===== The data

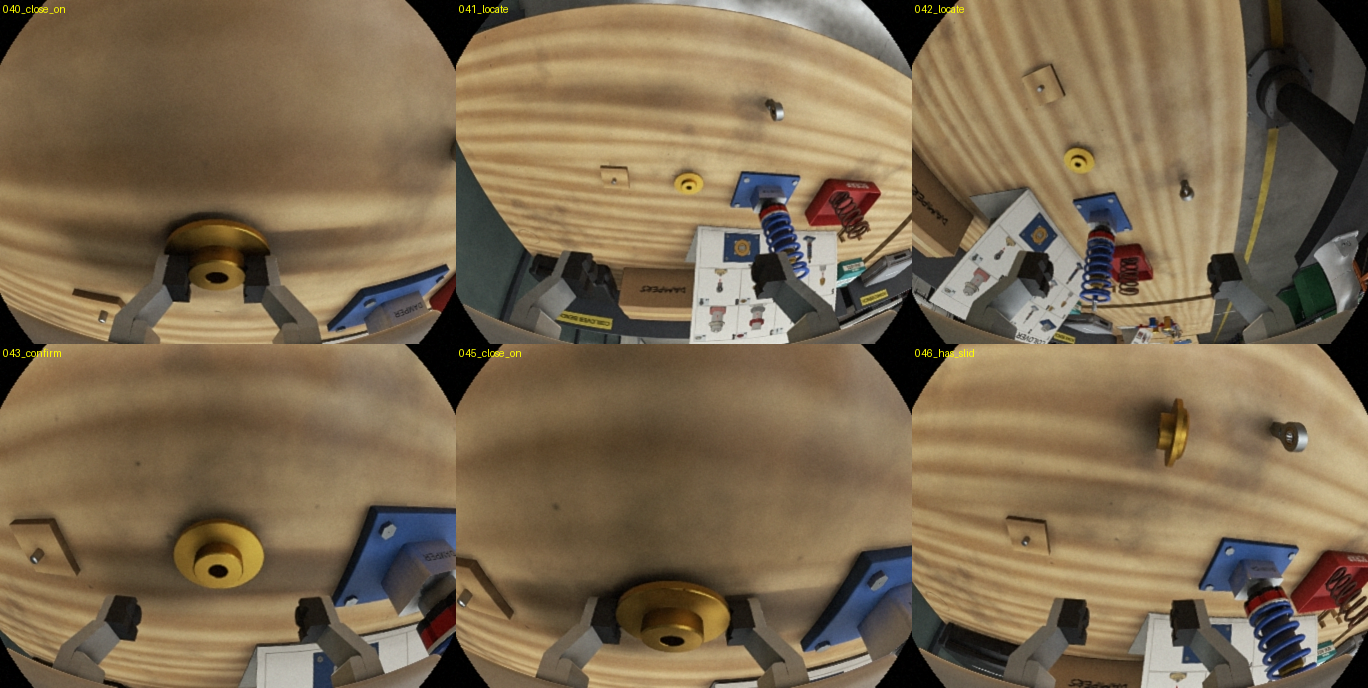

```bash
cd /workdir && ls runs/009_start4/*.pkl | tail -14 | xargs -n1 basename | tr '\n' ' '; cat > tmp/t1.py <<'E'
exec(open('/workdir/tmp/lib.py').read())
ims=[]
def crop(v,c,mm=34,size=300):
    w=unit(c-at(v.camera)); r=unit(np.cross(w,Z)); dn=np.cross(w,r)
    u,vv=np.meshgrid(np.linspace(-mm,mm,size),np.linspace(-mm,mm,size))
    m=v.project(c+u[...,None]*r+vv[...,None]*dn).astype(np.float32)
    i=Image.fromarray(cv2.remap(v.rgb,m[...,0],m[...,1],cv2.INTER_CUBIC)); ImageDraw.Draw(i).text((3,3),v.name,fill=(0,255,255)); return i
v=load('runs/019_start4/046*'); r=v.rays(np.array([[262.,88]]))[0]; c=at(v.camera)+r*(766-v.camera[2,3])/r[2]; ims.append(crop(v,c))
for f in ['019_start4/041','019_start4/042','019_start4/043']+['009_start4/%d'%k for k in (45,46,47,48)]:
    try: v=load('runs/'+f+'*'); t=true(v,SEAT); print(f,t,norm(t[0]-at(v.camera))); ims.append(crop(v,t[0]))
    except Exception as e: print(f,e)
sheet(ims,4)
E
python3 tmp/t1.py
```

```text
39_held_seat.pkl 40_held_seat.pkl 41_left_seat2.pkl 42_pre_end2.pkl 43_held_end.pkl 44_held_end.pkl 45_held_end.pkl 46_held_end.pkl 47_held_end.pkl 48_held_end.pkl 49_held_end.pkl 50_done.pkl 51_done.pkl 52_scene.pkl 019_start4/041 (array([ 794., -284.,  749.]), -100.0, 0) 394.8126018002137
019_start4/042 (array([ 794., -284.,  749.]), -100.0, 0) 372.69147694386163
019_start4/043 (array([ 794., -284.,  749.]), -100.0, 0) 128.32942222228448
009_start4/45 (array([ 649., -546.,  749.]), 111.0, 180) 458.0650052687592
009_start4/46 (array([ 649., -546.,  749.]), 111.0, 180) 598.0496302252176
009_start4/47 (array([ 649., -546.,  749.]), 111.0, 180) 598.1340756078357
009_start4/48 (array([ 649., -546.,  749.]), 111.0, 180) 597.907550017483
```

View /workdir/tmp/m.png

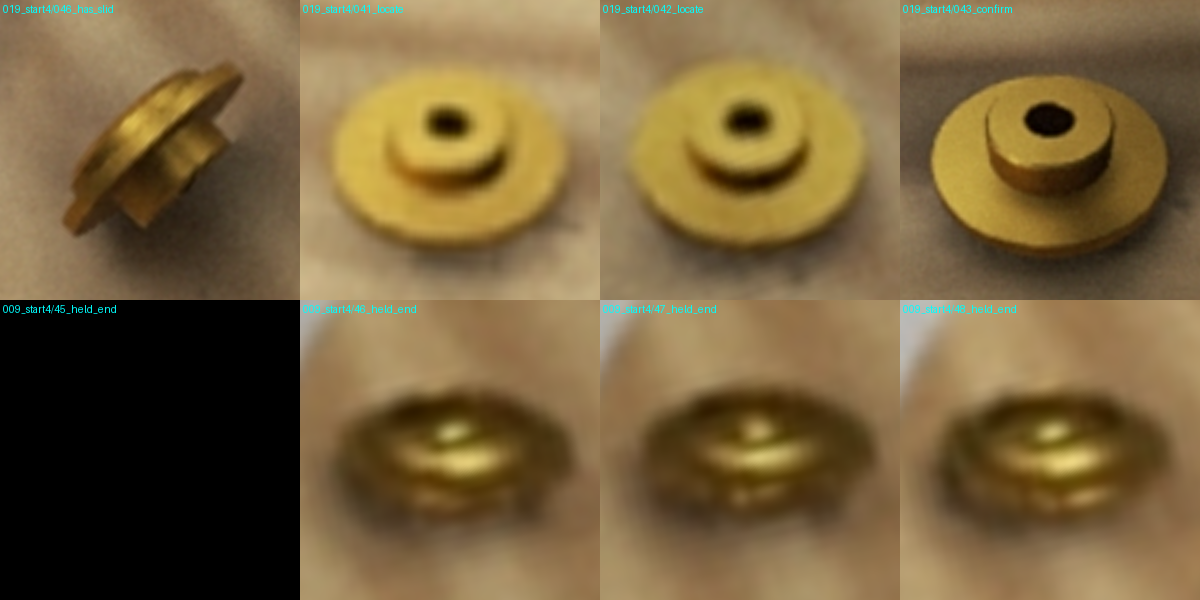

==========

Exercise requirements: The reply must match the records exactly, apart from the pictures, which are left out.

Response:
```bash
cd /workdir && ls runs/009_start4/*.pkl | tail -14 | xargs -n1 basename | tr '\n' ' '; cat > tmp/t1.py <<'E'
exec(open('/workdir/tmp/lib.py').read())
ims=[]
def crop(v,c,mm=34,size=300):
    w=unit(c-at(v.camera)); r=unit(np.cross(w,Z)); dn=np.cross(w,r)
    u,vv=np.meshgrid(np.linspace(-mm,mm,size),np.linspace(-mm,mm,size))
    m=v.project(c+u[...,None]*r+vv[...,None]*dn).astype(np.float32)
    i=Image.fromarray(cv2.remap(v.rgb,m[...,0],m[...,1],cv2.INTER_CUBIC)); ImageDraw.Draw(i).text((3,3),v.name,fill=(0,255,255)); return i
v=load('runs/019_start4/046*'); r=v.rays(np.array([[262.,88]]))[0]; c=at(v.camera)+r*(766-v.camera[2,3])/r[2]; ims.append(crop(v,c))
for f in ['019_start4/041','019_start4/042','019_start4/043']+['009_start4/%d'%k for k in (45,46,47,48)]:
    try: v=load('runs/'+f+'*'); t=true(v,SEAT); print(f,t,norm(t[0]-at(v.camera))); ims.append(crop(v,t[0]))
    except Exception as e: print(f,e)
sheet(ims,4)
E
python3 tmp/t1.py
```

```text
39_held_seat.pkl 40_held_seat.pkl 41_left_seat2.pkl 42_pre_end2.pkl 43_held_end.pkl 44_held_end.pkl 45_held_end.pkl 46_held_end.pkl 47_held_end.pkl 48_held_end.pkl 49_held_end.pkl 50_done.pkl 51_done.pkl 52_scene.pkl 019_start4/041 (array([ 794., -284.,  749.]), -100.0, 0) 394.8126018002137
019_start4/042 (array([ 794., -284.,  749.]), -100.0, 0) 372.69147694386163
019_start4/043 (array([ 794., -284.,  749.]), -100.0, 0) 128.32942222228448
009_start4/45 (array([ 649., -546.,  749.]), 111.0, 180) 458.0650052687592
009_start4/46 (array([ 649., -546.,  749.]), 111.0, 180) 598.0496302252176
009_start4/47 (array([ 649., -546.,  749.]), 111.0, 180) 598.1340756078357
009_start4/48 (array([ 649., -546.,  749.]), 111.0, 180) 597.907550017483
```

View /workdir/tmp/m.png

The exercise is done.